Giraffes are a wonder of cardiovascular engineering. Calculate the difference in pressure (in atmospheres) that the blood vessels in a giraffe’s head must accommodate as the head is lowered from a full upright position to ground level for a drink. The height of an average giraffe is about 6 m.

Whenever a fluid flows through a specific cross-section, it means there would be a pressure difference. The direction of flow of any fluid decides with the help of pressure difference.
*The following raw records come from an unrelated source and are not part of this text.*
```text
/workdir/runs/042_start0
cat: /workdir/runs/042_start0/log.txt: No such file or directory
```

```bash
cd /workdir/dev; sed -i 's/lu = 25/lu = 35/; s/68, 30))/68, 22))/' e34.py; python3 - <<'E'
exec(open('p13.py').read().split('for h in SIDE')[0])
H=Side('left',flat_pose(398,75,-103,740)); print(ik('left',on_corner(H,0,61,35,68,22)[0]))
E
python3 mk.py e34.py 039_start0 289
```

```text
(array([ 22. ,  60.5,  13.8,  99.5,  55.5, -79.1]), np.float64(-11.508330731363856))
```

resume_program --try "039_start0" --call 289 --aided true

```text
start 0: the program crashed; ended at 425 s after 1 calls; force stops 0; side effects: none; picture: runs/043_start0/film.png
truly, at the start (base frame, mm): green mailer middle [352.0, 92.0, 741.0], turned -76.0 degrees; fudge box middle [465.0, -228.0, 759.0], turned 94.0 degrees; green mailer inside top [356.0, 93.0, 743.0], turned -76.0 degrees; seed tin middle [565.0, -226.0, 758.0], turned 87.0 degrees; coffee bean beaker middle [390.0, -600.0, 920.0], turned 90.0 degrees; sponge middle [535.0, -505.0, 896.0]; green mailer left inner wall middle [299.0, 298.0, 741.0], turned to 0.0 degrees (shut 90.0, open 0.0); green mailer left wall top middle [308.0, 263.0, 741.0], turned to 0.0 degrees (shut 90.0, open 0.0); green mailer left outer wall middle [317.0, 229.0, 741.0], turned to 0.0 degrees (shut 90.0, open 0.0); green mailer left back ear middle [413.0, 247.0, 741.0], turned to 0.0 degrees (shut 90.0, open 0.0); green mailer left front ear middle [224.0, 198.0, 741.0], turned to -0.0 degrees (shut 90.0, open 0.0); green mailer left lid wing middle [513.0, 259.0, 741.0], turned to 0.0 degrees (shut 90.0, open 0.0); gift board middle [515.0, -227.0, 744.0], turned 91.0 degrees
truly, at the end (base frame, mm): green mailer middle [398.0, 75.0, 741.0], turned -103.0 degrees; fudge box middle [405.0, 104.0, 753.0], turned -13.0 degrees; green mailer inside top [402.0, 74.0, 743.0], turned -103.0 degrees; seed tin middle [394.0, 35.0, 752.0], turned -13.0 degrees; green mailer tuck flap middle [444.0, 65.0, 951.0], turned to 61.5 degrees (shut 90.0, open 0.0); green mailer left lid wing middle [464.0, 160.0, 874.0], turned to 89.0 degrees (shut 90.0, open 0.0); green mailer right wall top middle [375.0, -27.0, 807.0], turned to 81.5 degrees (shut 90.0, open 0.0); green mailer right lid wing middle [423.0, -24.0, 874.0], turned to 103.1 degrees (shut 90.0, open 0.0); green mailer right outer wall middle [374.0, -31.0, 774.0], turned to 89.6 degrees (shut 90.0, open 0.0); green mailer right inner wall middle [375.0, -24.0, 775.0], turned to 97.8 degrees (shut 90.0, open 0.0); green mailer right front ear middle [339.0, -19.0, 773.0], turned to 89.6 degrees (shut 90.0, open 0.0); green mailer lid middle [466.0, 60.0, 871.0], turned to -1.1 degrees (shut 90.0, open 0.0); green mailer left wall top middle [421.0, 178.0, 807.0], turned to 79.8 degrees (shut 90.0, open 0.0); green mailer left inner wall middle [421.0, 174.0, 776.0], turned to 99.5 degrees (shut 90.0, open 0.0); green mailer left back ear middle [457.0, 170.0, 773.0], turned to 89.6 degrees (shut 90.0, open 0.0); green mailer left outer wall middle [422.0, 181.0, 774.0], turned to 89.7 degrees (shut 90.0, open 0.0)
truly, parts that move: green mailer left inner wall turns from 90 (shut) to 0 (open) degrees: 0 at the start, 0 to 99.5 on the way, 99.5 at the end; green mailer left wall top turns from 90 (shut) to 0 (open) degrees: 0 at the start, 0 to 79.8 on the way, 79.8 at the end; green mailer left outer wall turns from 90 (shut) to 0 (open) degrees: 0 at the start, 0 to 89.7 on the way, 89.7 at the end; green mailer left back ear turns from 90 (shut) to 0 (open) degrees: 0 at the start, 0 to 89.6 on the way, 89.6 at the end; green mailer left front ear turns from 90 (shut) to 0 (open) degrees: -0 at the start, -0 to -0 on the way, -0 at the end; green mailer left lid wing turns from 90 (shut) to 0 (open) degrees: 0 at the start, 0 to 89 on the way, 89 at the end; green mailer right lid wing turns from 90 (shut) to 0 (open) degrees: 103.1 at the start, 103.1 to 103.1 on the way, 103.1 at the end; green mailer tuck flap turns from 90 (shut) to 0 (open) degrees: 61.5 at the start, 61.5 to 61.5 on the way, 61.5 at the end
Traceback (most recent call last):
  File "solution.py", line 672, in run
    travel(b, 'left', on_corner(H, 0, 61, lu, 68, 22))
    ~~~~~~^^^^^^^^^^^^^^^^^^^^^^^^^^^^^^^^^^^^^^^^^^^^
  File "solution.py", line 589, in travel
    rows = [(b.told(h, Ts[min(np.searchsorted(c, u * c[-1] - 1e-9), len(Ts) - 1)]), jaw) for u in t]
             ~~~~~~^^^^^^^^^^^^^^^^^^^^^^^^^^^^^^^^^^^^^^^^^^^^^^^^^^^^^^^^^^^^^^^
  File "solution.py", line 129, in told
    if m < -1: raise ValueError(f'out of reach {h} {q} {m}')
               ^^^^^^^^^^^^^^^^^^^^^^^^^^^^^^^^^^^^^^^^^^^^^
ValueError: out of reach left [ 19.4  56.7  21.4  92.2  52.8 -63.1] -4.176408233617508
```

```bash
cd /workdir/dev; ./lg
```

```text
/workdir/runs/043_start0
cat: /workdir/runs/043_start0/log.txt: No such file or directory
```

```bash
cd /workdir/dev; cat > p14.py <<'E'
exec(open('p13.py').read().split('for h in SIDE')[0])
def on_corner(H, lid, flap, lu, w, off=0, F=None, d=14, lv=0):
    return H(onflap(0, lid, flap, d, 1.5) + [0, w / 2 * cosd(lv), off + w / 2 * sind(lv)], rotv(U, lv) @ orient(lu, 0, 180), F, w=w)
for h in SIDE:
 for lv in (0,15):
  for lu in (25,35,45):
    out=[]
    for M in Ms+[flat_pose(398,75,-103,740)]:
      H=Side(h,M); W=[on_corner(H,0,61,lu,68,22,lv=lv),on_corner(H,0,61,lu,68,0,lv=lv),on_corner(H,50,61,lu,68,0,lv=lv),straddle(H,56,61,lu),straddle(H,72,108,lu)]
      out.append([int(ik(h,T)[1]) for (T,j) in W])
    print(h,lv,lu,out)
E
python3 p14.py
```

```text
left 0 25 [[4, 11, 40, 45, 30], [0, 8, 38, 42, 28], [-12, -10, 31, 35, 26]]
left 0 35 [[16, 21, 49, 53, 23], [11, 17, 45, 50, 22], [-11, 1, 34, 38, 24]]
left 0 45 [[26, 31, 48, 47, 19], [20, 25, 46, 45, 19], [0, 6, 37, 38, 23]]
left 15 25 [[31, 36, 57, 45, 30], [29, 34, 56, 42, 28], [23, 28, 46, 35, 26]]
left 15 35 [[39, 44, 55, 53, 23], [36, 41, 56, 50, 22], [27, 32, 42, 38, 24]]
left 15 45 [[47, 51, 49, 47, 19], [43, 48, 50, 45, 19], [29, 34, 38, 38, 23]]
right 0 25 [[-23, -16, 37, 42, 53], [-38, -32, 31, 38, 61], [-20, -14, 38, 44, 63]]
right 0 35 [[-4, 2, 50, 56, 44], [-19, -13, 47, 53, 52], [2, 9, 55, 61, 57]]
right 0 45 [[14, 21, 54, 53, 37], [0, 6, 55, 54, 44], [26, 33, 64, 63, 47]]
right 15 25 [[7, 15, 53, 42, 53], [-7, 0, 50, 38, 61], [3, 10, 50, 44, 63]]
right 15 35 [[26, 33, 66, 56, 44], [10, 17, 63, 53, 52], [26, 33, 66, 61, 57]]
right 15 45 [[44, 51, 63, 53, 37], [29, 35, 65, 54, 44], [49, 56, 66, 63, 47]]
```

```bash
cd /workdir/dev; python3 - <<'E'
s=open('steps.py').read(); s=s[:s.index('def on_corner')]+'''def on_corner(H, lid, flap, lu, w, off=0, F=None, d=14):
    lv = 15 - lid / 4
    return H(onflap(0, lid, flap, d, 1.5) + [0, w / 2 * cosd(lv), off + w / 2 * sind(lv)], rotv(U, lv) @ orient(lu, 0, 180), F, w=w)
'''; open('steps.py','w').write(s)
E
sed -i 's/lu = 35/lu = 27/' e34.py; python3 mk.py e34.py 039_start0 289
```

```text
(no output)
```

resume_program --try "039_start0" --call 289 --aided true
The relation between the flow rate of fluid and pressure difference is a linear one.

The height of the average giraffe is \(h = 6\;{\rm{m}}\).

The expression of the pressure difference in the blood produced due to elevation change is given by,

\(\Delta P = \rho gh\).

Here, \(\rho \) is the density of blood \(\left( {\rho = 1.05 \times {{10}^3}\;{\rm{kg/}}{{\rm{m}}^{\rm{3}}}} \right)\), \(g\) is the gravitational acceleration \(\left( {g = 9.81\;{\rm{m/}}{{\rm{s}}^{\rm{2}}}} \right)\) and \(\Delta P\) is the pressure difference.

Substitute all the known values in the above expression.

\(\begin{array}{c}\Delta P = \left( {1.05 \times {{10}^3}\;{\rm{kg/}}{{\rm{m}}^{\rm{3}}}} \right)\left( {9.81\;{\rm{m/}}{{\rm{s}}^{\rm{2}}}} \right)\left( {6\;{\rm{m}}} \right)\\ = \left( {61803\;{\rm{Pa}}\; \times \frac{{1\;{\rm{atm}}}}{{1.01325 \times {{10}^5}\;{\rm{Pa}}}}} \right)\\ \approx 0.61\;{\rm{atm}}\end{array}\)

Thus, the Pressure difference in the blood vessel is \(0.61\;{\rm{atm}}\).